Trap (9781476793177)
Page 15
“What’s going on?” Garcia asked Karp.
Karp normally wouldn’t have involved “civilians” in his business or, for that matter, have had them remain in his office. But he was trying to stay focused, and besides, Alejandro had befriended the boys and protected them in the past. Something prompted him to quickly explain even as he was calling Marlene back.
When she answered, her voice was tense. “There’s a chance he’s headed for an abandoned tenement building that’s undergoing renovation over near where he lived with his mom,” he told her. “He may be looking for a place to hole up or . . .”
“Or shoot our sons,” Marlene finished the sentence for him.
Karp let the comment pass, though he couldn’t ignore the lump in his throat. “Apparently this place may have a fence around it,” he said with difficulty.
“There’re a lot of old buildings under construction around here.”
“That’s all I’ve got,” he said, but his intercom buzzed insistently before Marlene answered.
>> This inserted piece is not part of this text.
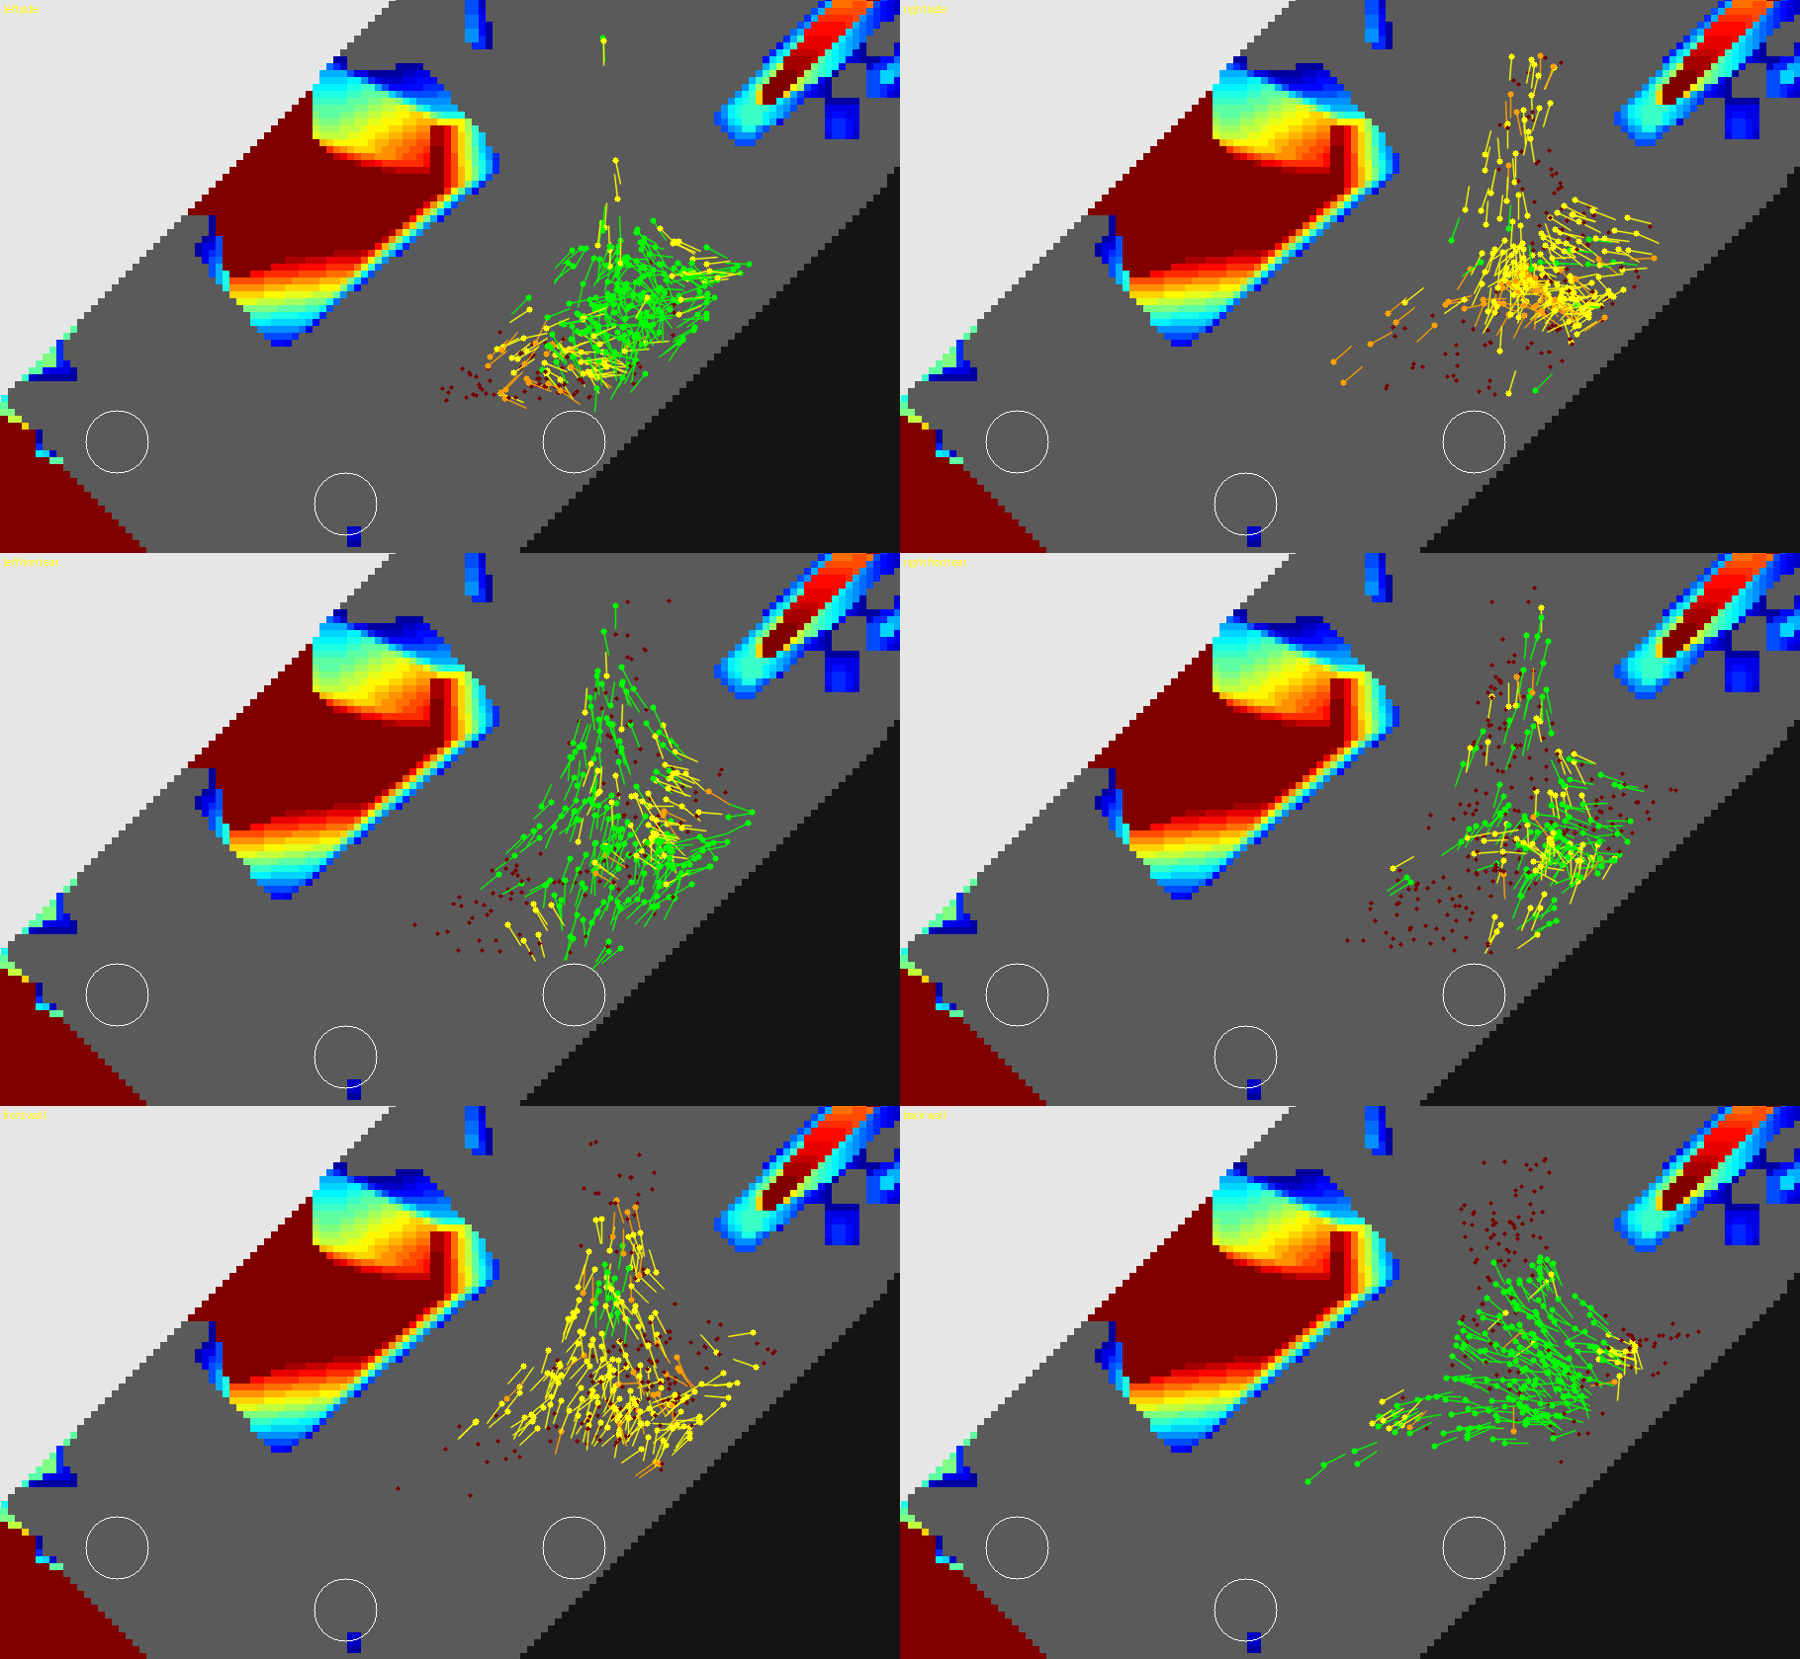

Mrs. Milquetost sounded in a near panic, “Mr. Karp, there’s a man on line two who says he’s going to kill your sons!”
Karp then spoke in the phone. “Marlene, Forsling’s calling. I’ll put you on speakerphone so you can hear.” He then punched the button for Line 2. “This is District Attorney Karp.”
“Is that you, Karp, you fucking Jew bastard?”
“I’m here, Lars.”
“I’ve got your kids.”
“I’m aware of that,” Karp said, trying to sound calmer than he felt. “I’m asking you to let them and the woman go before this escalates.”
“Too late, Karp, it’s . . .” Whatever Forsling said after that was obscured by background sound.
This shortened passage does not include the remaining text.